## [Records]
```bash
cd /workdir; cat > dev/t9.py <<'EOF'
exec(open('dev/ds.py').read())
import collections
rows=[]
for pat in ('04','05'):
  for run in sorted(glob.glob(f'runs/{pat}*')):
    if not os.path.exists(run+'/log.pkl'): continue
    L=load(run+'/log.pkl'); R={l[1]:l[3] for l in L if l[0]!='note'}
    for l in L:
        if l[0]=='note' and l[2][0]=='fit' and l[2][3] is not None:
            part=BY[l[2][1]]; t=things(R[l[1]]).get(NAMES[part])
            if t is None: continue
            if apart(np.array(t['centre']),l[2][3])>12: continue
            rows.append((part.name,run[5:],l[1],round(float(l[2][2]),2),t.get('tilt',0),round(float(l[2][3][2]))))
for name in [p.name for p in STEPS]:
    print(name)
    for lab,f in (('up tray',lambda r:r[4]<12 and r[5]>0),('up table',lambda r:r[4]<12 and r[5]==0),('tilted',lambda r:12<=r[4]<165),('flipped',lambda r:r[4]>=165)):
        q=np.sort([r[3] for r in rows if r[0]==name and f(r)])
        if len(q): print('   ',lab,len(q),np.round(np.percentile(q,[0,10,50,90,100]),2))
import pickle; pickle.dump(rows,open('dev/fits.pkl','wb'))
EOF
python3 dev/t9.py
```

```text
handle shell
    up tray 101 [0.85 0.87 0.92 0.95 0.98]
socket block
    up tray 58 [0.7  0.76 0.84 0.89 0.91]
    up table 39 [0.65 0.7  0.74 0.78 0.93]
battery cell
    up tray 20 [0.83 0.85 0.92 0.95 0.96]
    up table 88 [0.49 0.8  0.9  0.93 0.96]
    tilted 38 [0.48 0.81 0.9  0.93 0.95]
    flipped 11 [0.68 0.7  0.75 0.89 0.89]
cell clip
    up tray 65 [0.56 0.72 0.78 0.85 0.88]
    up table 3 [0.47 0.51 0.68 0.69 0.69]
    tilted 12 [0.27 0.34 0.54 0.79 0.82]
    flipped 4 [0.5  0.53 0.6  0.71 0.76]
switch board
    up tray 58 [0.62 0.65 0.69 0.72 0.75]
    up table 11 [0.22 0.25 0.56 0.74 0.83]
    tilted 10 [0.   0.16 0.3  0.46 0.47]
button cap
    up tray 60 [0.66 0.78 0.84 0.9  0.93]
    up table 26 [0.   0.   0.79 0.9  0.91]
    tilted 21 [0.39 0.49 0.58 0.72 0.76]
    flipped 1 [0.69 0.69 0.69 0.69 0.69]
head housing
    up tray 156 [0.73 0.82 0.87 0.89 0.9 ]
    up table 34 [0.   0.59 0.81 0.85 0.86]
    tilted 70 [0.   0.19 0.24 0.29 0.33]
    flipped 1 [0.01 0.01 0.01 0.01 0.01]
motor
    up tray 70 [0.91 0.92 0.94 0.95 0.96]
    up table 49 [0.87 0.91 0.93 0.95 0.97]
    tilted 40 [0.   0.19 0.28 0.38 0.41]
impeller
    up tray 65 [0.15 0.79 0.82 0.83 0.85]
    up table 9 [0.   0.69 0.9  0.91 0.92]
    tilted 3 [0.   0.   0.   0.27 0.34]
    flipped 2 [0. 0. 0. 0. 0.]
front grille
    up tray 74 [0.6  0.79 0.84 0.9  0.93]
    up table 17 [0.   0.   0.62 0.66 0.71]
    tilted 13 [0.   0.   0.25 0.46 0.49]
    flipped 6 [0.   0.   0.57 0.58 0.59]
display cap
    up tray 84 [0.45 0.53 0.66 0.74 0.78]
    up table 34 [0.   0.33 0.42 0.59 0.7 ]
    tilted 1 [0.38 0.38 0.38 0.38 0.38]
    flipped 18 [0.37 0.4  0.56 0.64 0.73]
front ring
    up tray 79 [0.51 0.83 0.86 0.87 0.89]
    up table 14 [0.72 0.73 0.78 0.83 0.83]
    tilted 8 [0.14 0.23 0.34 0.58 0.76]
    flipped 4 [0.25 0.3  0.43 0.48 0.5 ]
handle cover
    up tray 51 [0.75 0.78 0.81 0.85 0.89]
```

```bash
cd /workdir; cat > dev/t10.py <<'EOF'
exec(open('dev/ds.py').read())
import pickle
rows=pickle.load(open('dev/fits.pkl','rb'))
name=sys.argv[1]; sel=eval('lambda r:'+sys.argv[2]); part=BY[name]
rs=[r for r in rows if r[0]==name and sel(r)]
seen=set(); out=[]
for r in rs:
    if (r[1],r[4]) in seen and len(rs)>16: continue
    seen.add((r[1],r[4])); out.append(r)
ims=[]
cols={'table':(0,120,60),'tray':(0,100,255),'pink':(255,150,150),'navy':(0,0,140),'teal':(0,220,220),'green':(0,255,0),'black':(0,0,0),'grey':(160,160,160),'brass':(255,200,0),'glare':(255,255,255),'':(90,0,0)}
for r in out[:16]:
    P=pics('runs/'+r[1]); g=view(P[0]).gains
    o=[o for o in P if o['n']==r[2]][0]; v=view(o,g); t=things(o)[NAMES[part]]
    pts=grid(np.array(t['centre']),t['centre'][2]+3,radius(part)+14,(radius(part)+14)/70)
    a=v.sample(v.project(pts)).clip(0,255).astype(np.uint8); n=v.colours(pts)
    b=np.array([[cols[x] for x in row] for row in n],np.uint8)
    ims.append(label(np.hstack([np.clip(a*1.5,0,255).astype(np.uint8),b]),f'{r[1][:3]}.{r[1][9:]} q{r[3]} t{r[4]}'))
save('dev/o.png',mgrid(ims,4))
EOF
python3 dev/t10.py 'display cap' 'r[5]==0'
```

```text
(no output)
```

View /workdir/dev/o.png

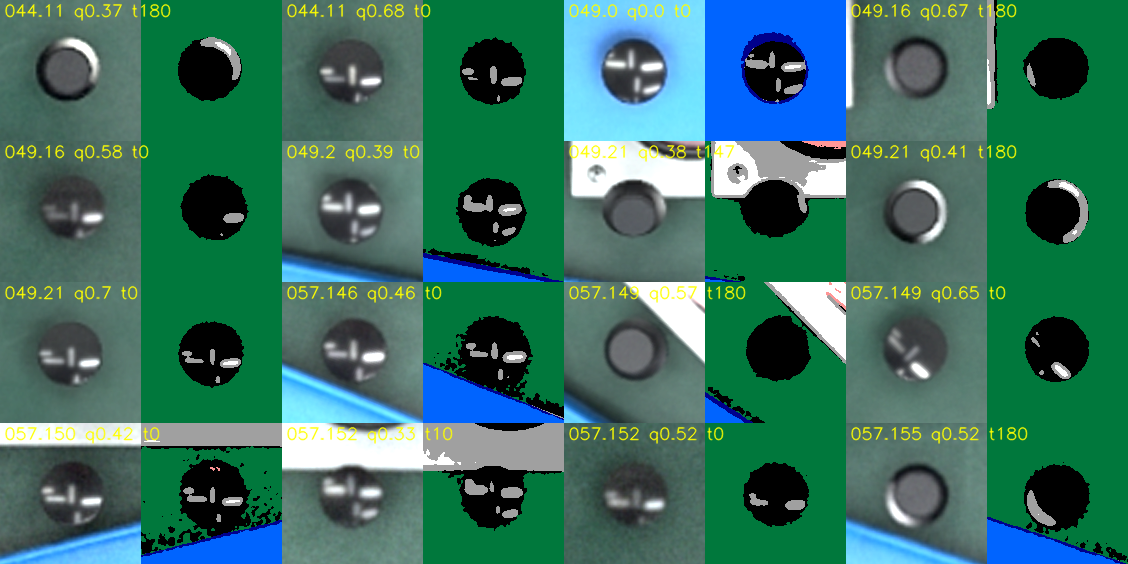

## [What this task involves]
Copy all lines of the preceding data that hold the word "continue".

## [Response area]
    if not os.path.exists(run+'/log.pkl'): continue
            if t is None: continue
            if apart(np.array(t['centre']),l[2][3])>12: continue
    if (r[1],r[4]) in seen and len(rs)>16: continue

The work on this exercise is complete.